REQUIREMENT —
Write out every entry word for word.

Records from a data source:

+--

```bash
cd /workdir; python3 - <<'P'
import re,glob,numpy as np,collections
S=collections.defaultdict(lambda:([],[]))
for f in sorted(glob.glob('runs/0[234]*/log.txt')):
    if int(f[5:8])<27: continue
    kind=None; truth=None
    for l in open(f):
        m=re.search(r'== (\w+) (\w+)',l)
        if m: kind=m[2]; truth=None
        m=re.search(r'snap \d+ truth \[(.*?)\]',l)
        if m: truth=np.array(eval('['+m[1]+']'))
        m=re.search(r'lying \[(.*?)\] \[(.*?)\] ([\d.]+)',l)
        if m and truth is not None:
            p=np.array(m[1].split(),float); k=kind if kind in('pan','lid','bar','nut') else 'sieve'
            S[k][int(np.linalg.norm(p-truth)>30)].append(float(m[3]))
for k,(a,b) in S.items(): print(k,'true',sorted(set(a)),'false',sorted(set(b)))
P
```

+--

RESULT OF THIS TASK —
```bash
cd /workdir; python3 - <<'P'
import re,glob,numpy as np,collections
S=collections.defaultdict(lambda:([],[]))
for f in sorted(glob.glob('runs/0[234]*/log.txt')):
    if int(f[5:8])<27: continue
    kind=None; truth=None
    for l in open(f):
        m=re.search(r'== (\w+) (\w+)',l)
        if m: kind=m[2]; truth=None
        m=re.search(r'snap \d+ truth \[(.*?)\]',l)
        if m: truth=np.array(eval('['+m[1]+']'))
        m=re.search(r'lying \[(.*?)\] \[(.*?)\] ([\d.]+)',l)
        if m and truth is not None:
            p=np.array(m[1].split(),float); k=kind if kind in('pan','lid','bar','nut') else 'sieve'
            S[k][int(np.linalg.norm(p-truth)>30)].append(float(m[3]))
for k,(a,b) in S.items(): print(k,'true',sorted(set(a)),'false',sorted(set(b)))
P
```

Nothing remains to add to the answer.